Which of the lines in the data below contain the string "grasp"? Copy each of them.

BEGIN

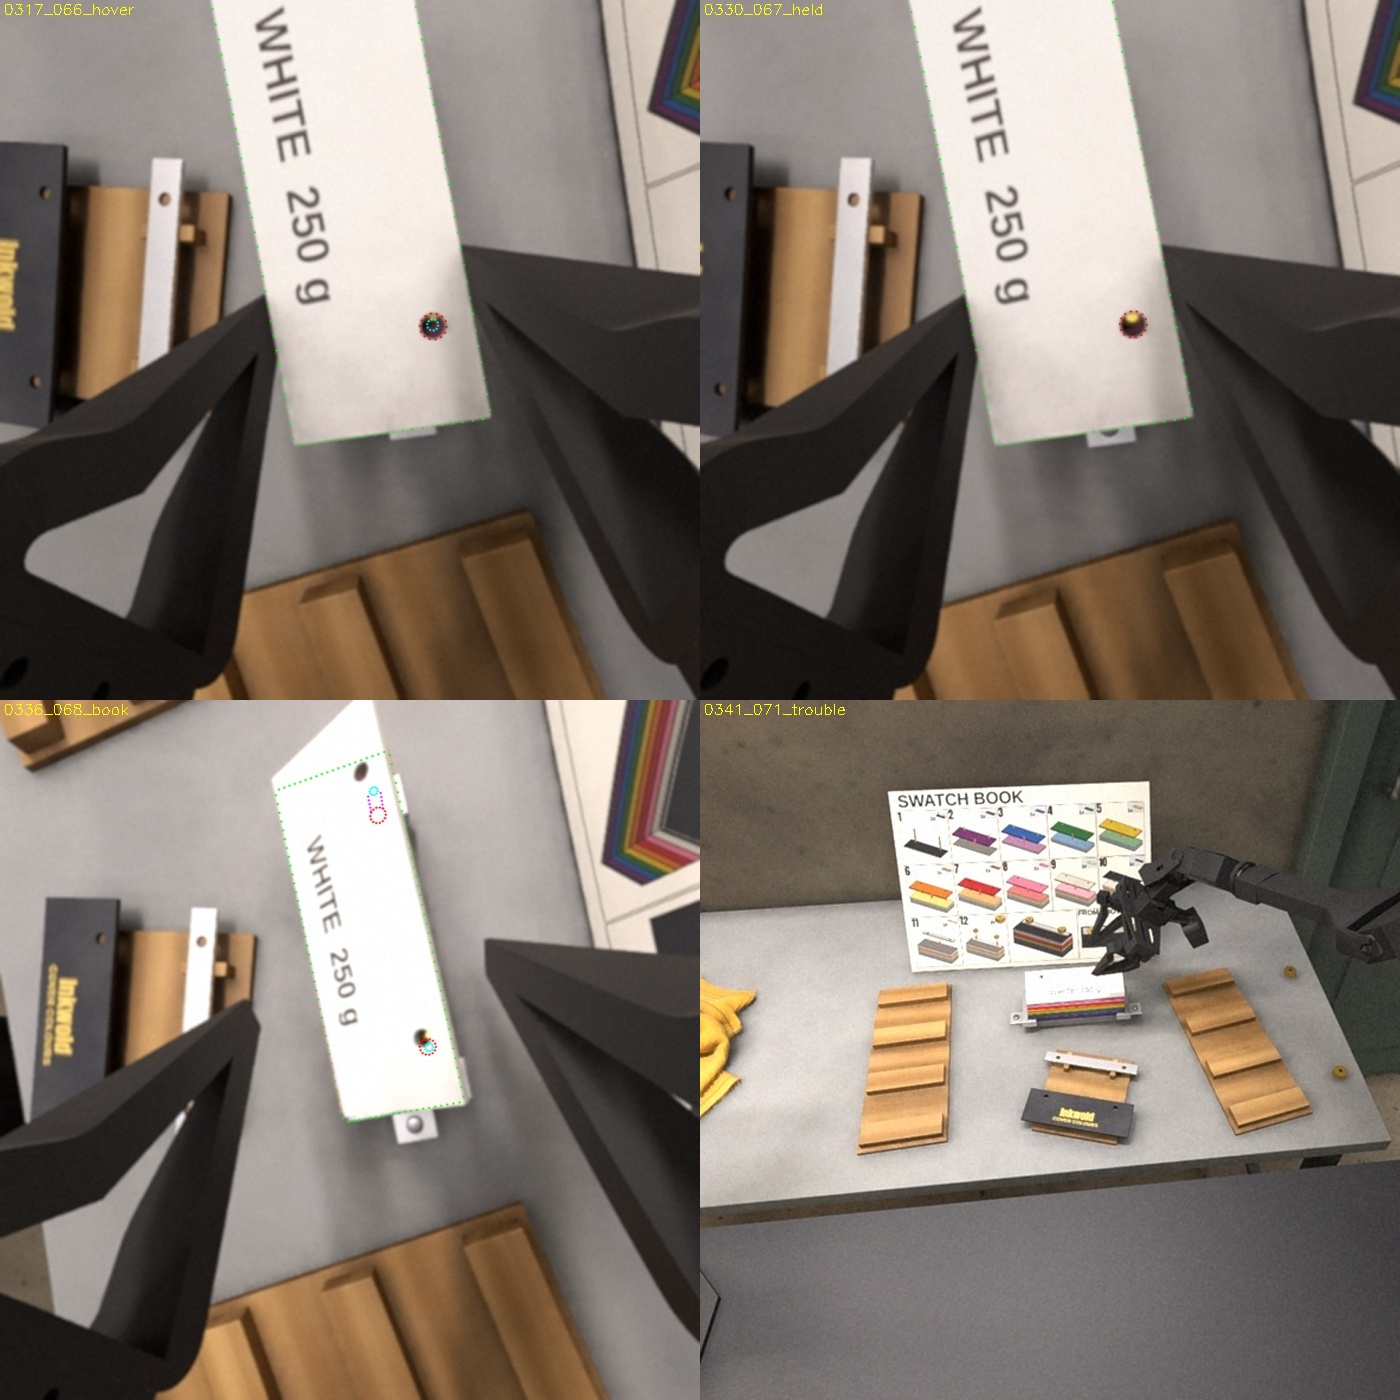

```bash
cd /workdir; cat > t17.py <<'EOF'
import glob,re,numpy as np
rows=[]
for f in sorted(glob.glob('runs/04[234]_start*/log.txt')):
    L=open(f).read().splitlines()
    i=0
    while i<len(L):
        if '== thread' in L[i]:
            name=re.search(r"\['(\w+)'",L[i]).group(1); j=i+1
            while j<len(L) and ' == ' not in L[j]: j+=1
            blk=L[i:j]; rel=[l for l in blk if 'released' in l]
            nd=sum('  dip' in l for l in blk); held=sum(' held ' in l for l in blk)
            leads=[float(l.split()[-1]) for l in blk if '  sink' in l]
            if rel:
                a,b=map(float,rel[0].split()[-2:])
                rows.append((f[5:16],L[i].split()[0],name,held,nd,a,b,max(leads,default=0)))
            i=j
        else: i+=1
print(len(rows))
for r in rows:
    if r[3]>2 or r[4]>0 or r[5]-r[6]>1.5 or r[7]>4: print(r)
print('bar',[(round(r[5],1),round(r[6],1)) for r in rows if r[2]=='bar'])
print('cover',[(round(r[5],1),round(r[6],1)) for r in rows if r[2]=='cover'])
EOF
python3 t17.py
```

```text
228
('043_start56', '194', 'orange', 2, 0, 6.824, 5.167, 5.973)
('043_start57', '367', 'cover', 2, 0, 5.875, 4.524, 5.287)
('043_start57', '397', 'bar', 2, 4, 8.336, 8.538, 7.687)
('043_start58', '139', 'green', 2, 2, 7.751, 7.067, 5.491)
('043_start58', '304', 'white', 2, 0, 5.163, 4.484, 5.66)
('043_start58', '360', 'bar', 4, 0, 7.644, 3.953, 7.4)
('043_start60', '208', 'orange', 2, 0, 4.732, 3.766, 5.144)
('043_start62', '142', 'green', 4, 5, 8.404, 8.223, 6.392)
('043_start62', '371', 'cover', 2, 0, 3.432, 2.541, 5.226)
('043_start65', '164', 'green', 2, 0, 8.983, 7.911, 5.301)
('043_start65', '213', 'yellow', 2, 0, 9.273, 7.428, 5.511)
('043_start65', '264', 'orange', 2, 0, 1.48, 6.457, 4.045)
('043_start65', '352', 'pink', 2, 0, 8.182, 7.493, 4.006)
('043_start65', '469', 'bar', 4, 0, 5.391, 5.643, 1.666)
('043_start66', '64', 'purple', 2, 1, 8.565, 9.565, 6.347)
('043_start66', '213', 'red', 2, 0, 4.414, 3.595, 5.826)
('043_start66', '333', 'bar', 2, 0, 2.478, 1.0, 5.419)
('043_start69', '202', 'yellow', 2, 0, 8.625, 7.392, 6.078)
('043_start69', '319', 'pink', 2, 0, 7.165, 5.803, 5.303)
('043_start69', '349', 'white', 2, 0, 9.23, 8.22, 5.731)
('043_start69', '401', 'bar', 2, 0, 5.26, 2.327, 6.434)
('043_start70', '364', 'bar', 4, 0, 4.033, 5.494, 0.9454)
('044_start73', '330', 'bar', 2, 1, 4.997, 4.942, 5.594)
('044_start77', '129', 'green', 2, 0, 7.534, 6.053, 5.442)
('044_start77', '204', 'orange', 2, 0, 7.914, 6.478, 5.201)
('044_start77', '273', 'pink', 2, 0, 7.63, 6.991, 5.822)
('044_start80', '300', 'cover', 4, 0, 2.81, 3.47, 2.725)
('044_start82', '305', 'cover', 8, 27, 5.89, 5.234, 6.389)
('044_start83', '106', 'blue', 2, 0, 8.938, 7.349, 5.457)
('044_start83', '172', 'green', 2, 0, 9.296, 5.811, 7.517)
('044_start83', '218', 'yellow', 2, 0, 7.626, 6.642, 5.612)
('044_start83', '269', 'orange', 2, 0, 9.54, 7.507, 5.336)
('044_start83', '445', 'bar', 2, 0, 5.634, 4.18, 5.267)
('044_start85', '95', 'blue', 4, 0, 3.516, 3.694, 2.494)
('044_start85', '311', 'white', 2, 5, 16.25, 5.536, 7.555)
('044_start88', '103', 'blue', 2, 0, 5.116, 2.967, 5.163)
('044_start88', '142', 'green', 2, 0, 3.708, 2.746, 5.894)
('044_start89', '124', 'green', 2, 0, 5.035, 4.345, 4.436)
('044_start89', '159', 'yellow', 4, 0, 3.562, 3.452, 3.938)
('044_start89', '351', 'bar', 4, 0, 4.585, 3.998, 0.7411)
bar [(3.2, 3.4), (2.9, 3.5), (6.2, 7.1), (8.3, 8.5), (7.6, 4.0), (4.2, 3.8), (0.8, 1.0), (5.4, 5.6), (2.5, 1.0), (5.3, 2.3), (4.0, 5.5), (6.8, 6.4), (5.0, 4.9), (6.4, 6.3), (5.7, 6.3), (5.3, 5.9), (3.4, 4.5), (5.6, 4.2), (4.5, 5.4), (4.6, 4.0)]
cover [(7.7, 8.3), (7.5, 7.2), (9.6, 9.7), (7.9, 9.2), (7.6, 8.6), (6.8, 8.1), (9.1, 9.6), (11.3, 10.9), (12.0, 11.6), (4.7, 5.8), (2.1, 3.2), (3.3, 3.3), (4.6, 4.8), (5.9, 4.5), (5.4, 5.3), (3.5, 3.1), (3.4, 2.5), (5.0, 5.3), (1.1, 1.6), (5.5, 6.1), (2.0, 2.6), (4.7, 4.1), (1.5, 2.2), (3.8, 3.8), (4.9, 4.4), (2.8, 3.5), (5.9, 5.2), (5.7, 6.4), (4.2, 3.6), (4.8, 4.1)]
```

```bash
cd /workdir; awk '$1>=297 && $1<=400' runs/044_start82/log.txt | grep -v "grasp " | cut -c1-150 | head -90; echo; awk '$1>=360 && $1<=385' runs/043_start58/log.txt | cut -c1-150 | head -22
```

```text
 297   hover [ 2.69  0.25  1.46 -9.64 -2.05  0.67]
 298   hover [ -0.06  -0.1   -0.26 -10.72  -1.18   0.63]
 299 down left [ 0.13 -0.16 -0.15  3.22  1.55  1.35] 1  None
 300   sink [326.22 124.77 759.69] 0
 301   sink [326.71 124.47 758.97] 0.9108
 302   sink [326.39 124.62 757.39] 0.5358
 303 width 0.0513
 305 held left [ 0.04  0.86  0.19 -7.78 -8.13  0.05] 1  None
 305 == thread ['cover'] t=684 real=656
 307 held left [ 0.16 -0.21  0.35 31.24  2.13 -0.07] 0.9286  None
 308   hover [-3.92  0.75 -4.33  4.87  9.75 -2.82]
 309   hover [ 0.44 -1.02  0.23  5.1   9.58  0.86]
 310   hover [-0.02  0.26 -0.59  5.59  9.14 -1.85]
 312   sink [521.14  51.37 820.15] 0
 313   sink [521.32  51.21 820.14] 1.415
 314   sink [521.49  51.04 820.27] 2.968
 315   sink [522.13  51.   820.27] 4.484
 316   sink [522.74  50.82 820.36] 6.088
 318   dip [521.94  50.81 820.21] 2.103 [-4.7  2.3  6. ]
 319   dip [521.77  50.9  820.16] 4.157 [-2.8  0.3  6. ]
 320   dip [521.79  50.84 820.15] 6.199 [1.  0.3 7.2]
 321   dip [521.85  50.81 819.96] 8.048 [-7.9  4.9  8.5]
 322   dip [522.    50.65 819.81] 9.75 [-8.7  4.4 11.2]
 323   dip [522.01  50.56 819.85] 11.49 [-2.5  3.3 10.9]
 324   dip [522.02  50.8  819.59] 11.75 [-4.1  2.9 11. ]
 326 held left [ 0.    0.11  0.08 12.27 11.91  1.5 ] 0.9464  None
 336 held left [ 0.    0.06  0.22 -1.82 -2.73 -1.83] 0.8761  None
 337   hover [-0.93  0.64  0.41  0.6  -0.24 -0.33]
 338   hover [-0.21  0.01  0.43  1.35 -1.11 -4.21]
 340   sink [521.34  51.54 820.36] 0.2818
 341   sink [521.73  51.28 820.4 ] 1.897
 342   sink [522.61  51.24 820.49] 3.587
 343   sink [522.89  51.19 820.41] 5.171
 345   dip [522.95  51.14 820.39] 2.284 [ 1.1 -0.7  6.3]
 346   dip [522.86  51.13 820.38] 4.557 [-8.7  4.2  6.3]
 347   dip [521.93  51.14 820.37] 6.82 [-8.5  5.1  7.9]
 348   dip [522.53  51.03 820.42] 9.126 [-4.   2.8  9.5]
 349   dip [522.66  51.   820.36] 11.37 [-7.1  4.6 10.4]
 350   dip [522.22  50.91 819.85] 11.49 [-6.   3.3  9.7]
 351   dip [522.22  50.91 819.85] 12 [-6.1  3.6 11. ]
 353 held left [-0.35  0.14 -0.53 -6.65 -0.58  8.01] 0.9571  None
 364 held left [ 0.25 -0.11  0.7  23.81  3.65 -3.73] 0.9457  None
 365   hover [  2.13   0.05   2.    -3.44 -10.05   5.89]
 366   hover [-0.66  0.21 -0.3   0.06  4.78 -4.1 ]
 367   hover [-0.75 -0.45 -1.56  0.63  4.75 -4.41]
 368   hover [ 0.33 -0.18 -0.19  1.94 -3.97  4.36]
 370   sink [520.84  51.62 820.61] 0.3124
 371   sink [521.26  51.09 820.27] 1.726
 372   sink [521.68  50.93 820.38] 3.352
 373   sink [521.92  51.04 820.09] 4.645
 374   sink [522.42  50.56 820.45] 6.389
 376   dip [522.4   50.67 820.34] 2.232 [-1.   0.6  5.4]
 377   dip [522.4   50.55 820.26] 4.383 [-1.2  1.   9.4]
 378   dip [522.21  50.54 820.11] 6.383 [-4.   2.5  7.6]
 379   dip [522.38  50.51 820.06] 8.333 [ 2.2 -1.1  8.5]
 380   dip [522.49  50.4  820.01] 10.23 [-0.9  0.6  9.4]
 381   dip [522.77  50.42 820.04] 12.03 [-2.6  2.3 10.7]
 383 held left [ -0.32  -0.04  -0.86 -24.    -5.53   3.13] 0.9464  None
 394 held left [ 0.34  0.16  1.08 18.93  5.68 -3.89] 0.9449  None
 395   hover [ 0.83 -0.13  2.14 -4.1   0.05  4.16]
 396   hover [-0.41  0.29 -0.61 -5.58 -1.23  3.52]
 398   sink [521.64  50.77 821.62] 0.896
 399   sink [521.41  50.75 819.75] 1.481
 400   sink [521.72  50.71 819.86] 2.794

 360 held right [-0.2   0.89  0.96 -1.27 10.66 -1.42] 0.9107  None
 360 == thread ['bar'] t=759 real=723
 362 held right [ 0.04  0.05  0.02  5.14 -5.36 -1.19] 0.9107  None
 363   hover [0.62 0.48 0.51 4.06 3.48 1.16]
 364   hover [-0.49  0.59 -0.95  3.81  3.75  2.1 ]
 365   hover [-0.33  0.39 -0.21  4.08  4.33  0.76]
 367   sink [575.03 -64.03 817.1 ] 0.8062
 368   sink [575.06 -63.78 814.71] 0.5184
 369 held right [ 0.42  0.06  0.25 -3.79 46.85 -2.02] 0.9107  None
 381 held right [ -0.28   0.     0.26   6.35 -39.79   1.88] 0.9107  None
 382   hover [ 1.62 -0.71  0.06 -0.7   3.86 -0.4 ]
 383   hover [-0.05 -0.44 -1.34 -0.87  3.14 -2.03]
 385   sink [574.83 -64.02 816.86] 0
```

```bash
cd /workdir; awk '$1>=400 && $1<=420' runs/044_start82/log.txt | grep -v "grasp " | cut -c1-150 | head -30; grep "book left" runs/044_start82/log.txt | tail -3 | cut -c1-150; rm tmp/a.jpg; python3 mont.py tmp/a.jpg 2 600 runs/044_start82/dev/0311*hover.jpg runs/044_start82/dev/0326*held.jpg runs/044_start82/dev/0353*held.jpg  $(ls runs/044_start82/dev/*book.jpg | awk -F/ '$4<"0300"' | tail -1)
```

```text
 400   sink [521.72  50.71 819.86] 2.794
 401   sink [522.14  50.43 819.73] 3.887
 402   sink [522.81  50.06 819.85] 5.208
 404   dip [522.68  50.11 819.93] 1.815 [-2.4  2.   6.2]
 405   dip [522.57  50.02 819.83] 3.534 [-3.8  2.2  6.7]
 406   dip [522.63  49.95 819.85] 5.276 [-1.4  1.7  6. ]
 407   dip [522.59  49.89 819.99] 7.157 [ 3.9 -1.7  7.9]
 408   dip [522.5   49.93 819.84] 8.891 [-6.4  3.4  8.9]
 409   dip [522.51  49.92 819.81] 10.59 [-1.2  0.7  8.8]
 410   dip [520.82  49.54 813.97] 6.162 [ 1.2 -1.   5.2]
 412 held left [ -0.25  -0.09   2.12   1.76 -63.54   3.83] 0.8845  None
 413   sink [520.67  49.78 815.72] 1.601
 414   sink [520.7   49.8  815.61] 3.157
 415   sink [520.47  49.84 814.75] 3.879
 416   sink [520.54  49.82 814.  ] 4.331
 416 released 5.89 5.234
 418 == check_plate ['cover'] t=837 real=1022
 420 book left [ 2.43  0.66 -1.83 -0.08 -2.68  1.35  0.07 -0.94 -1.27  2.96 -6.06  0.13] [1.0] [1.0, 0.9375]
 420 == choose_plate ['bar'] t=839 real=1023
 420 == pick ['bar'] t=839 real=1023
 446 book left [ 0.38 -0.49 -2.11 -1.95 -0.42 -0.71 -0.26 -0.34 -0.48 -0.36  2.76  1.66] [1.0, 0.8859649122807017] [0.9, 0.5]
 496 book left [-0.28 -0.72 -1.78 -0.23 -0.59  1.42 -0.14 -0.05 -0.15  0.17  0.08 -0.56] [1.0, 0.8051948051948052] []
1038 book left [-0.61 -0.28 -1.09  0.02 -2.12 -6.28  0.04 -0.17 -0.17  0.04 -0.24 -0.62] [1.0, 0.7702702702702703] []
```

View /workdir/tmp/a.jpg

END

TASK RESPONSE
cd /workdir; awk '$1>=297 && $1<=400' runs/044_start82/log.txt | grep -v "grasp " | cut -c1-150 | head -90; echo; awk '$1>=360 && $1<=385' runs/043_start58/log.txt | cut -c1-150 | head -22
cd /workdir; awk '$1>=400 && $1<=420' runs/044_start82/log.txt | grep -v "grasp " | cut -c1-150 | head -30; grep "book left" runs/044_start82/log.txt | tail -3 | cut -c1-150; rm tmp/a.jpg; python3 mont.py tmp/a.jpg 2 600 runs/044_start82/dev/0311*hover.jpg runs/044_start82/dev/0326*held.jpg runs/044_start82/dev/0353*held.jpg  $(ls runs/044_start82/dev/*book.jpg | awk -F/ '$4<"0300"' | tail -1)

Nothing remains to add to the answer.